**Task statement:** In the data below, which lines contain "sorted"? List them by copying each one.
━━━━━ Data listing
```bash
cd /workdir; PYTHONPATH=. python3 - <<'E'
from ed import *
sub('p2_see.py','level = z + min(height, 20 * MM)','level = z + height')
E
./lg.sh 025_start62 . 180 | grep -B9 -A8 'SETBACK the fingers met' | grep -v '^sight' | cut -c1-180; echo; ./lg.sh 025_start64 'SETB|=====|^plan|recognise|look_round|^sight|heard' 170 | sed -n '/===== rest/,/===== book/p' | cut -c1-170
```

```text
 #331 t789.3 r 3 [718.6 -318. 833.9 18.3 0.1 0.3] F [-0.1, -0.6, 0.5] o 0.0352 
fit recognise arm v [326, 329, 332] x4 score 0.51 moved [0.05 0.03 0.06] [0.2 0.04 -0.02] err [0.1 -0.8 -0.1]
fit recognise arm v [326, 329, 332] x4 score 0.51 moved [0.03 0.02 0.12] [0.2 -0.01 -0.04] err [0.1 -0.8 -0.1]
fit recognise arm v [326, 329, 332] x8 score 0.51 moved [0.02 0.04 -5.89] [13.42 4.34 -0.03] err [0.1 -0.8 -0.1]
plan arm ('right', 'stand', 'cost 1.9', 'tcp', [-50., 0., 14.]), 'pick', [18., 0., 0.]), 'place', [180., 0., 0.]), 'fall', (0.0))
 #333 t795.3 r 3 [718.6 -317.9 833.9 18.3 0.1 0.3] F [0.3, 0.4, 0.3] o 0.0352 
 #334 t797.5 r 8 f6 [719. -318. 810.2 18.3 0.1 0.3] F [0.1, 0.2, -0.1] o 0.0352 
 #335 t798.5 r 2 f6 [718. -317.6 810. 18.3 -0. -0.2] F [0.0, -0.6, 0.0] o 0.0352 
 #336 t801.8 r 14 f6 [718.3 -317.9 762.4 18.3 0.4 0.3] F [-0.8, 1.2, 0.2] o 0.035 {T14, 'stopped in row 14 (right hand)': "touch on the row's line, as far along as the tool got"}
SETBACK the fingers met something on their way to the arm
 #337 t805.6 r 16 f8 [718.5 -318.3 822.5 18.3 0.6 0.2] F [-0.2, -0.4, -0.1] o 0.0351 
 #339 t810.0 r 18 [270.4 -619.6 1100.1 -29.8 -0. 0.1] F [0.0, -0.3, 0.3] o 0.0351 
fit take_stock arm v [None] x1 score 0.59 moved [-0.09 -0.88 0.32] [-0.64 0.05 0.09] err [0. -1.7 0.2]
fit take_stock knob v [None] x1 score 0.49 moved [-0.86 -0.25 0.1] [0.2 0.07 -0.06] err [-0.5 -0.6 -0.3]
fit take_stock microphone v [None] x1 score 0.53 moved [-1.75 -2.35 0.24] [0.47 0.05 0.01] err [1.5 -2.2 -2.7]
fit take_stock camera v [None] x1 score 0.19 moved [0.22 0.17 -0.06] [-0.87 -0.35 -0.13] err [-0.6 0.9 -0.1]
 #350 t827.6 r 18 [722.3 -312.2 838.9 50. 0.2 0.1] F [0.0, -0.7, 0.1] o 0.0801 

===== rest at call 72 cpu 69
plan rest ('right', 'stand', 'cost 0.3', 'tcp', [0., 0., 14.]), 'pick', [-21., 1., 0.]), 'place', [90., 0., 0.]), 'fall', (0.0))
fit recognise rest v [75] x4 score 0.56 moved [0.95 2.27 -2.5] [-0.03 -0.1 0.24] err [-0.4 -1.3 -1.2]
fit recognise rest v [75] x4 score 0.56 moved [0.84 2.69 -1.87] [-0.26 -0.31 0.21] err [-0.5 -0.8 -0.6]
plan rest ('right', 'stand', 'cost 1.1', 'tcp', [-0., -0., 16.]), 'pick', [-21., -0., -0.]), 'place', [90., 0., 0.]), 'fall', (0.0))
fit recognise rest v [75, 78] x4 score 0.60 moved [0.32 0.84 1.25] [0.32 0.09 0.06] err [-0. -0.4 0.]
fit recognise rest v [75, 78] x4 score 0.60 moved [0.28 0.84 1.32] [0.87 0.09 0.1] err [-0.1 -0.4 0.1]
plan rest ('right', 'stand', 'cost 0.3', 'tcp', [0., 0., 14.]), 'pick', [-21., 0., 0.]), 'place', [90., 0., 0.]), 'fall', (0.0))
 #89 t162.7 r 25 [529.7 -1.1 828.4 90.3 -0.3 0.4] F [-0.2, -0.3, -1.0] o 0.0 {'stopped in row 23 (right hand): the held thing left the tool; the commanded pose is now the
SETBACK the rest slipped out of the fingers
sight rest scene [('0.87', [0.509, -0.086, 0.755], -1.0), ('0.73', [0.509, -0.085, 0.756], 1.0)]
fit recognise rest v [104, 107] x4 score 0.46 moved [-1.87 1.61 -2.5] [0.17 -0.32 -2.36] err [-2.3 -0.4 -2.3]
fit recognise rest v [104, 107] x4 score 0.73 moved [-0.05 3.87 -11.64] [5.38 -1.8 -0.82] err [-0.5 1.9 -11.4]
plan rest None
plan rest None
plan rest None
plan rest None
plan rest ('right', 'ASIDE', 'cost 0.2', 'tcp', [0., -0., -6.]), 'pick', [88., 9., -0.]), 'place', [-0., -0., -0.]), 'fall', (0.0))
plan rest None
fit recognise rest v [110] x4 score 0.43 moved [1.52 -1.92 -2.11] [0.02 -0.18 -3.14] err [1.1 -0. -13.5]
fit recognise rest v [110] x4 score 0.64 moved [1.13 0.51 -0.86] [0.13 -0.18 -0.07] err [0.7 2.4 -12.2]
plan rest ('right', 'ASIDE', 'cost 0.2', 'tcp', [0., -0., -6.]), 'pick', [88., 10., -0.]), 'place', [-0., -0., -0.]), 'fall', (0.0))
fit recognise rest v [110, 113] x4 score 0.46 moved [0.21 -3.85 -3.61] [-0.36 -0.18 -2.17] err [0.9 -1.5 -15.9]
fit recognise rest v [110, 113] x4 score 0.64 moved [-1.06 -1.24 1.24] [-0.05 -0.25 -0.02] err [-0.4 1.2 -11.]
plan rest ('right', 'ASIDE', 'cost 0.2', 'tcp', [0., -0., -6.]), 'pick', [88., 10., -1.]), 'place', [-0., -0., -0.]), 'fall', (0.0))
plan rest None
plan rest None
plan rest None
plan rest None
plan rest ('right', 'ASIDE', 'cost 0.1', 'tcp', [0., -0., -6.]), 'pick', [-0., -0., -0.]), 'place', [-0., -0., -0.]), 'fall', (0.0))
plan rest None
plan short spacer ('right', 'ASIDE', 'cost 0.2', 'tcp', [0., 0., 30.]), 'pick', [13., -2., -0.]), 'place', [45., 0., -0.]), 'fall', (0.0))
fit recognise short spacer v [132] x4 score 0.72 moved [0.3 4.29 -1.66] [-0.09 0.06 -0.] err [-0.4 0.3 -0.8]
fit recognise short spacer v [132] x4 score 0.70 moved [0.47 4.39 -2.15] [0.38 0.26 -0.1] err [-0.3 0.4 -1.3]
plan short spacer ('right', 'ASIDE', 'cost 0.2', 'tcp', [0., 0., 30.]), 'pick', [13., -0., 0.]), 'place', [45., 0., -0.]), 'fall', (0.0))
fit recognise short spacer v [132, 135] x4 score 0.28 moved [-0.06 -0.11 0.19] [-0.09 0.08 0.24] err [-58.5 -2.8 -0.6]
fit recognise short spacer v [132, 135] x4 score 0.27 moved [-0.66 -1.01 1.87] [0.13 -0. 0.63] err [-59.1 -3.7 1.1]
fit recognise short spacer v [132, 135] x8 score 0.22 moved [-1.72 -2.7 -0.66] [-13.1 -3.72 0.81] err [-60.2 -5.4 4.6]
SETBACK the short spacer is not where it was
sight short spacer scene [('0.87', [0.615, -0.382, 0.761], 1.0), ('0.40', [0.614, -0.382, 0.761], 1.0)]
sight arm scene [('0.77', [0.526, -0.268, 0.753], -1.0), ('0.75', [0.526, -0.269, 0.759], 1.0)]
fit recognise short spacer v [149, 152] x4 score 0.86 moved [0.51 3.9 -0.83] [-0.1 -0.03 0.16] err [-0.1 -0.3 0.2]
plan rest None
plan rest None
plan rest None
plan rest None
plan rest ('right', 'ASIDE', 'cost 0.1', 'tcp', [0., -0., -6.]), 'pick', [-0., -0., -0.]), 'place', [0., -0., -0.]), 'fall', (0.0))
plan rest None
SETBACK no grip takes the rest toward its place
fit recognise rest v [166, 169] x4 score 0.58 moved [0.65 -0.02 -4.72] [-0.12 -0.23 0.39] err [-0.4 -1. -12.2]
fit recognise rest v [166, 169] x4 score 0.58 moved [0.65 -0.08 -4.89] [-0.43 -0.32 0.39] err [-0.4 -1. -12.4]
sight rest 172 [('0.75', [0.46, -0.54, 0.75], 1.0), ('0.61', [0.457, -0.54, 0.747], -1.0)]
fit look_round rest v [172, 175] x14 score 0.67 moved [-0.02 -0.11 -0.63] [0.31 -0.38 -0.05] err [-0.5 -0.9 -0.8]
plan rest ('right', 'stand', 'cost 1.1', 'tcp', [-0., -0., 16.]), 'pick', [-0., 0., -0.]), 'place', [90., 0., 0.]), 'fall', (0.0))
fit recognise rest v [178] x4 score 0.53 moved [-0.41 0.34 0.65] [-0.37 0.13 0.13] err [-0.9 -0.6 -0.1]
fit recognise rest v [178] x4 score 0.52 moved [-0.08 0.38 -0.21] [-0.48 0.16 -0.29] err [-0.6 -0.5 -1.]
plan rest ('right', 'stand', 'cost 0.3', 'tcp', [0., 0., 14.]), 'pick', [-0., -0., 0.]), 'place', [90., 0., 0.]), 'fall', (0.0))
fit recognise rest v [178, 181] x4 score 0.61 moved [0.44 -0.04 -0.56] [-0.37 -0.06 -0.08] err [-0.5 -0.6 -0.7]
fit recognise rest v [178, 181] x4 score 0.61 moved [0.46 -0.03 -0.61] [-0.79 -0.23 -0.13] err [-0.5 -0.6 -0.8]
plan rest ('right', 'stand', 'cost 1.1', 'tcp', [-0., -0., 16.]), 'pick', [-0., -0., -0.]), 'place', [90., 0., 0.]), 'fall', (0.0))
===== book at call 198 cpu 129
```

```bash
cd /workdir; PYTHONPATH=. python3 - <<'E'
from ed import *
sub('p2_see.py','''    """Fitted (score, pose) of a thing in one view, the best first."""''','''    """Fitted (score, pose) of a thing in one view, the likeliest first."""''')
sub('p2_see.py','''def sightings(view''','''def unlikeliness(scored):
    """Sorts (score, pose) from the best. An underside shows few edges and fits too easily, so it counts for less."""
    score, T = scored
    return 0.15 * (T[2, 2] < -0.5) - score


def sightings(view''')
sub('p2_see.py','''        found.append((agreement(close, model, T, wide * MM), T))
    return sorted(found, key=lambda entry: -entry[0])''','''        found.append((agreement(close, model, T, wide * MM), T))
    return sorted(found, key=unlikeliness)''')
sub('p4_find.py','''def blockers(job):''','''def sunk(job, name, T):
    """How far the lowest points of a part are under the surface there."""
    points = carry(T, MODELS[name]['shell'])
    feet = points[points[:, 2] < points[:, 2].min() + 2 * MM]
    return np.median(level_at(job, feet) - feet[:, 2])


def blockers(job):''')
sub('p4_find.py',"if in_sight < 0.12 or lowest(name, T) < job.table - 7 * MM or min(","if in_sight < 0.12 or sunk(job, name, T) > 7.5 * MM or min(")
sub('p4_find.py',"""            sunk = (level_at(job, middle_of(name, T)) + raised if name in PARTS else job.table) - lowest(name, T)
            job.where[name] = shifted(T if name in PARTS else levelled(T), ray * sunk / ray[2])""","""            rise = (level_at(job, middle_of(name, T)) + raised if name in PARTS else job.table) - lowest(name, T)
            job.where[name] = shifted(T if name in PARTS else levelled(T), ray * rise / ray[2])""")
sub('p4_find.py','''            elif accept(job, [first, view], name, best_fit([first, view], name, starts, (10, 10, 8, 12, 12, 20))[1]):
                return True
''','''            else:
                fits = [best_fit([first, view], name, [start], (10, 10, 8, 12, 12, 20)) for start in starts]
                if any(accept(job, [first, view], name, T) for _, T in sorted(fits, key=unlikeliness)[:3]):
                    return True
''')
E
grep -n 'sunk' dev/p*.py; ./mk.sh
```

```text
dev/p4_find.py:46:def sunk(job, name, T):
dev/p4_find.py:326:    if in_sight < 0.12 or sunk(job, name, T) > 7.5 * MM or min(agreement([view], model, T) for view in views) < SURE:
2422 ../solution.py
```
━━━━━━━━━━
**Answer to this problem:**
    return sorted(found, key=lambda entry: -entry[0])''','''        found.append((agreement(close, model, T, wide * MM), T))
    return sorted(found, key=unlikeliness)''')
                if any(accept(job, [first, view], name, T) for _, T in sorted(fits, key=unlikeliness)[:3]):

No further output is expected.